Oír esa pregunta ingenua hizo que Rachel se riese aún más.

—El mundo no es blanco y negro, Gatito.

Está en tonos de gris.

Cuando tienes tanto poder e influencia como su familia, hasta un equipo de los SWAT puede ser comprado o aplastado…

Los dedos de Leo temblaban bajo la mesa.

Apretó los puños, expulsando la duda de su mente.

No quería ser este tipo de persona, pero…

No.

Si dudaba, Horo moriría.

Si se echaba atrás, todos lo harían.

Su respiración se calmó, sus ojos se oscurecieron.

No había otra opción.

—De acuerdo, Rachel…

Hazlo.

Córtale la lengua a Elise.

Pero no la tires…

—Tienes unos fetiches un poco raros, pero bueno.

No te juzgaré, Gatito.

—¡Déjate de bromas!

¡¿Puedes dejar de hacer el tonto durante cinco malditos minutos?!
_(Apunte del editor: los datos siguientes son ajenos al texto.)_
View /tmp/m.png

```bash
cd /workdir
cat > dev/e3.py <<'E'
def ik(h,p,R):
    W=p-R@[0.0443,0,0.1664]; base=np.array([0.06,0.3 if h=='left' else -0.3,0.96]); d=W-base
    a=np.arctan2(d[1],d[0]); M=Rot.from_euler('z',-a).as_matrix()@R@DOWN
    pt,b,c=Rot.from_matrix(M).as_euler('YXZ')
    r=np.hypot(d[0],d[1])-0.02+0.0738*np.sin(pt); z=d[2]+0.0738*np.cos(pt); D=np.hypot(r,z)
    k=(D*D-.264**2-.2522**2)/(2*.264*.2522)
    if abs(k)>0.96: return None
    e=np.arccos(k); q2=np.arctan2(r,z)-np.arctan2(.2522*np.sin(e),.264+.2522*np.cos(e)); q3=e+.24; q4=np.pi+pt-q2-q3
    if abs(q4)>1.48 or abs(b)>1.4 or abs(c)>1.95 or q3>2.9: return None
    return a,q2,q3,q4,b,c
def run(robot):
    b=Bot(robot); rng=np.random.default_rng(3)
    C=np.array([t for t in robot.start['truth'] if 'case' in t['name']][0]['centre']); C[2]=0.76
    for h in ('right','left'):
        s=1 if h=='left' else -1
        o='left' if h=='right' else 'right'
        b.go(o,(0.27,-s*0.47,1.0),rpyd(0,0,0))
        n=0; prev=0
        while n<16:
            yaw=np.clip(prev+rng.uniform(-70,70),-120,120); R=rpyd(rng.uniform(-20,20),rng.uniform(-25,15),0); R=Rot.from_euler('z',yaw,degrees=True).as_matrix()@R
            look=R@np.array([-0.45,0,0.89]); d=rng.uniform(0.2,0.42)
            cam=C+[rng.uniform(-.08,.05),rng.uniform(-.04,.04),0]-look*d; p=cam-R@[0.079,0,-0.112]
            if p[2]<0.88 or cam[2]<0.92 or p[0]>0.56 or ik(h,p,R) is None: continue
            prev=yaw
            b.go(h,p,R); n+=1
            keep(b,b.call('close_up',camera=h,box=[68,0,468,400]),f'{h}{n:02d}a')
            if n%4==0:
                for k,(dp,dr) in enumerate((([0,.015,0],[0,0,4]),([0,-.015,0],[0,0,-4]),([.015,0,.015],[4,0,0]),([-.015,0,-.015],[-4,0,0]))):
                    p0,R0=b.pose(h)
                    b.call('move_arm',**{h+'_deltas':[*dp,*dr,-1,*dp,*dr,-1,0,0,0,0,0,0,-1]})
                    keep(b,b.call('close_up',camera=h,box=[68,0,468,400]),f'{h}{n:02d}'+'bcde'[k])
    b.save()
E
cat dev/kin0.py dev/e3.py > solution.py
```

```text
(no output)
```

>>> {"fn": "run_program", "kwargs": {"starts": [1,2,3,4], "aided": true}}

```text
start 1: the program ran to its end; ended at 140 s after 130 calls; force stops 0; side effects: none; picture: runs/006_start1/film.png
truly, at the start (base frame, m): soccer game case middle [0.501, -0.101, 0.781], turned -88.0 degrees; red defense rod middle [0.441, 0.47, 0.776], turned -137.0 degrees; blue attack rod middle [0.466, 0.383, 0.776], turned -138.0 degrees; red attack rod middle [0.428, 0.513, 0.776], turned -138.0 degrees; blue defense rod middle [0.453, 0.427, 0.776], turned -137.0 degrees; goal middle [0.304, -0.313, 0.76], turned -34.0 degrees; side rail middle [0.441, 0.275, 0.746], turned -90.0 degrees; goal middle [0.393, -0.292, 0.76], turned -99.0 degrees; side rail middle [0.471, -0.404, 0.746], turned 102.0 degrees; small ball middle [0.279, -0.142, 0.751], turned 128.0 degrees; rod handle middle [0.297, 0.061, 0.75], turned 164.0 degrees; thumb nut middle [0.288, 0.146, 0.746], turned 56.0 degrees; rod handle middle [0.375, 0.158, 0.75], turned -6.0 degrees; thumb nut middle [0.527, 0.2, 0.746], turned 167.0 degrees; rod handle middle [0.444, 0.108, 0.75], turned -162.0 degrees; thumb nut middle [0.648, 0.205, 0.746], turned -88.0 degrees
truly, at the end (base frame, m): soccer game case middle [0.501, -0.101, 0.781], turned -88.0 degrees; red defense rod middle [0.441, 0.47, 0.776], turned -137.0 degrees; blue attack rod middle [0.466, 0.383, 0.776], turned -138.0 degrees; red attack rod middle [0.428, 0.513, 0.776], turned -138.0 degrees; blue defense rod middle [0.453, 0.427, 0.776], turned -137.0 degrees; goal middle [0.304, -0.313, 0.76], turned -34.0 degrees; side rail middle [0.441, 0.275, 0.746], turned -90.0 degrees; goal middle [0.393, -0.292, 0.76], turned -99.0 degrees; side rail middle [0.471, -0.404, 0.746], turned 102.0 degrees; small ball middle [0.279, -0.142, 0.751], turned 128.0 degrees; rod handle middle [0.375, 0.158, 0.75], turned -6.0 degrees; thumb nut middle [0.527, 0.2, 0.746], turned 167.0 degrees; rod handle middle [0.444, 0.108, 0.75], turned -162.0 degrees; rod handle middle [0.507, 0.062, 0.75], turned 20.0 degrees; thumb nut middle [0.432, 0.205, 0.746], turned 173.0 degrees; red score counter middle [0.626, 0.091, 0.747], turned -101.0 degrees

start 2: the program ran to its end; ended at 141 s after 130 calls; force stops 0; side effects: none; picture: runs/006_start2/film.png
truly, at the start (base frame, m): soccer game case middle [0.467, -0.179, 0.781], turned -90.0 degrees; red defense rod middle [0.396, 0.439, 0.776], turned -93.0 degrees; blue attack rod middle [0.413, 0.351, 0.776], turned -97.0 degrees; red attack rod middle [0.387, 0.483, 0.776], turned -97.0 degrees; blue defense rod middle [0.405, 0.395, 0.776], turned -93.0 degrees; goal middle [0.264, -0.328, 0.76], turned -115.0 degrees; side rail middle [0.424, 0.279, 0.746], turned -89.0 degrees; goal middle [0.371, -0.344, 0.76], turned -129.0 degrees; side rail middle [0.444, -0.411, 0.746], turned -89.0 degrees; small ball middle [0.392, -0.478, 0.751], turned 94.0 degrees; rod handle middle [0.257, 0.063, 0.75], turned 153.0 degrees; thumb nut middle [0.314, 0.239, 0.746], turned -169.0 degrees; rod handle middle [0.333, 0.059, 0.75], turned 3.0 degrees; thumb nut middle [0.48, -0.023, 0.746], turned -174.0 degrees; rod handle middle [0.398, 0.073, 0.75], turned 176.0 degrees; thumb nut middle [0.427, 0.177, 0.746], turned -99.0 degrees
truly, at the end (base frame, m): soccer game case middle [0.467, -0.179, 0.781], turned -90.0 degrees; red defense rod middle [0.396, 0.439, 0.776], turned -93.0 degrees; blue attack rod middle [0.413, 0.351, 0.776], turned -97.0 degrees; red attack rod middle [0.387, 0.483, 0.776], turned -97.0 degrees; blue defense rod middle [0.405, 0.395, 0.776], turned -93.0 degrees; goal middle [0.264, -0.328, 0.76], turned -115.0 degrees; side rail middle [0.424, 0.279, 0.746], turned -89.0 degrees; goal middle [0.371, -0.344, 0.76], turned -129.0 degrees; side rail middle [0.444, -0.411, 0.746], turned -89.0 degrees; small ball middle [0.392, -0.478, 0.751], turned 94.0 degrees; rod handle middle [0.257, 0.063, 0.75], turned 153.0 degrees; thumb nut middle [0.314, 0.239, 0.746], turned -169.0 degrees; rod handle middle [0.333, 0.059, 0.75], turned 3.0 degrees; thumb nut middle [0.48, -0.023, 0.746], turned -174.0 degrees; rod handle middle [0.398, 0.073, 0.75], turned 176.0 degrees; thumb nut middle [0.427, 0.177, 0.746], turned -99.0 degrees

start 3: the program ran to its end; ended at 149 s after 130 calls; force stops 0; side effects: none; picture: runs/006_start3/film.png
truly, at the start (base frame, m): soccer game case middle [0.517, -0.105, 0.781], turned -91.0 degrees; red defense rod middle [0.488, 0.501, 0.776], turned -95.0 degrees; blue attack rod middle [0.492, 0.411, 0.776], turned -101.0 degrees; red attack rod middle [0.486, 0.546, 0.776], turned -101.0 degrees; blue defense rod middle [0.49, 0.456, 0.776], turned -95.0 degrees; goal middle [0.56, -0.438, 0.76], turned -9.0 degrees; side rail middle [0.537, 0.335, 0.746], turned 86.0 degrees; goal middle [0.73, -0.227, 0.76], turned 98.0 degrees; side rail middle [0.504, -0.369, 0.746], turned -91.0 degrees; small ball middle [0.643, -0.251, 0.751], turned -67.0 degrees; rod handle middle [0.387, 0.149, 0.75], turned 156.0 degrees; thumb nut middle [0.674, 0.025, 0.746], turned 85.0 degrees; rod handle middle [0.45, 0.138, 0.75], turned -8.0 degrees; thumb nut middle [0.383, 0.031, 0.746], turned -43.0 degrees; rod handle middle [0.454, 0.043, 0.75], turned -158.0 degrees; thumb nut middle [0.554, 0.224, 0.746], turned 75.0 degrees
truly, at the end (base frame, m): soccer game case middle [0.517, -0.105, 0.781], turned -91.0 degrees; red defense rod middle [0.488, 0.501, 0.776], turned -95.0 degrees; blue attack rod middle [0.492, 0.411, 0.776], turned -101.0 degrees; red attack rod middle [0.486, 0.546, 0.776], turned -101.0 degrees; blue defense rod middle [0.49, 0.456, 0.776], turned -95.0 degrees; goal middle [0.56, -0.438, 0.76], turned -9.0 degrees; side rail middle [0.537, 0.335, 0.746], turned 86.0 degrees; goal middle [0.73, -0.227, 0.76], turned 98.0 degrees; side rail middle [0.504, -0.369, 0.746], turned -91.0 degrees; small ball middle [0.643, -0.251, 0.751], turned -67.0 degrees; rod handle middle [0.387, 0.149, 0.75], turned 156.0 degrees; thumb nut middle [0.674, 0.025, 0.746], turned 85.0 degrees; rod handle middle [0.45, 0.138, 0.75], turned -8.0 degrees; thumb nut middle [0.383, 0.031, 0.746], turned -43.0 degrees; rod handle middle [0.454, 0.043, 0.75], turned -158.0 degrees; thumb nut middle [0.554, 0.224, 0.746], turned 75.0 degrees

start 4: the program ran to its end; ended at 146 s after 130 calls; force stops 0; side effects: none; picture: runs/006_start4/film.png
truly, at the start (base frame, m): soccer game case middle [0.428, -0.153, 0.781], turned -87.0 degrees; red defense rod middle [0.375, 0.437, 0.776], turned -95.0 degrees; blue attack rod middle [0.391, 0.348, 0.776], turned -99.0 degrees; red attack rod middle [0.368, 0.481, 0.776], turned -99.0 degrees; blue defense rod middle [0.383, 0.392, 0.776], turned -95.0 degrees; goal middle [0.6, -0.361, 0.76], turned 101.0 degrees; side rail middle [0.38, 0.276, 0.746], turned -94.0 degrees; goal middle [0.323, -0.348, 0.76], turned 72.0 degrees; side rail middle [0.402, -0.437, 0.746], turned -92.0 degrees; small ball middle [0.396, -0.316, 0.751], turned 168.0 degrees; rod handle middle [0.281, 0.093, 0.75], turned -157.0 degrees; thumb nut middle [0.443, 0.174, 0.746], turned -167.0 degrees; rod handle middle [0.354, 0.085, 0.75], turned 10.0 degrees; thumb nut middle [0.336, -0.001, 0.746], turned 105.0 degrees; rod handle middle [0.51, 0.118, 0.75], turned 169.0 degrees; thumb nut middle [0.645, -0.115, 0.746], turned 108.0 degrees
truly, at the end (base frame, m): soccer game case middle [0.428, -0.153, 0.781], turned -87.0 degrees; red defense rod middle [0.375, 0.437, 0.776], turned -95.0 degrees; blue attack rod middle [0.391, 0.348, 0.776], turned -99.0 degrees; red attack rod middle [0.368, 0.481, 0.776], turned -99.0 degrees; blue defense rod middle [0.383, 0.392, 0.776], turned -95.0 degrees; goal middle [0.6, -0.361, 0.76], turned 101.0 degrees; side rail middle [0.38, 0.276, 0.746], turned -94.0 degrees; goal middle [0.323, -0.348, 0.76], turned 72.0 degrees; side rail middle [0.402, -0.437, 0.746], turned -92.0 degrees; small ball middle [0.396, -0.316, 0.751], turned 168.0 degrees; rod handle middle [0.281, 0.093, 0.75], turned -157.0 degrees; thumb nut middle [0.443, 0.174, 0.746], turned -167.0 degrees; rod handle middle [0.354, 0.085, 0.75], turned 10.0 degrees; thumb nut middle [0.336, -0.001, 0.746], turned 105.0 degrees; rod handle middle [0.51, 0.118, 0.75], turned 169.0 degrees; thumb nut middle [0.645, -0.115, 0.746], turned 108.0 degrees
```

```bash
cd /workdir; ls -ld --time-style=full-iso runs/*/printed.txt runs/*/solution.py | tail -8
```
Rachel no dijo una palabra más; se levantó y se marchó, buscando dónde se habían llevado los hombres a Elise.

—De acuerdo, Leo.

¡Te importaría ponerme al día de tu plan maestro!

¿Por qué no simplemente matarla y acabar con todo?

Un brillo oscuro destelló en los ojos de Leo; el verde esmeralda parpadeó con un ominoso rojo carmesí.

—La soltamos sin lengua, la dejamos vagar por las calles presa del pánico mientras tú, Horo, vuelves con tu familia, les das su lengua y tu «prueba».

Que la cazadora sea cazada por su propia familia.

La mirada de Lily se llenó de preocupación.

Leo había respondido de repente con una sugerencia cruel y desalmada.

Horo, por otro lado, estaba asombrado.

Reconocía que no se le daba bien hacer planes para sí mismo, ya que su instinto de supervivencia estaba por los suelos.

La sugerencia de Leo era oscura y poética.

«Leo…».

Leo negó con la cabeza al sentir un ruido familiar dentro de su cabeza.

Debía de estar imaginándoselo.

«Leo…».

«¿Otra vez?

¡Debo de estar volviéndome loco!

¡Esa voz es imposible!».

«¡LEO!

¡¿Puedes oírme?!».

«Puedo oírte…, Astra».

De alguna manera, un PNJ del juego estaba ahora en su cabeza.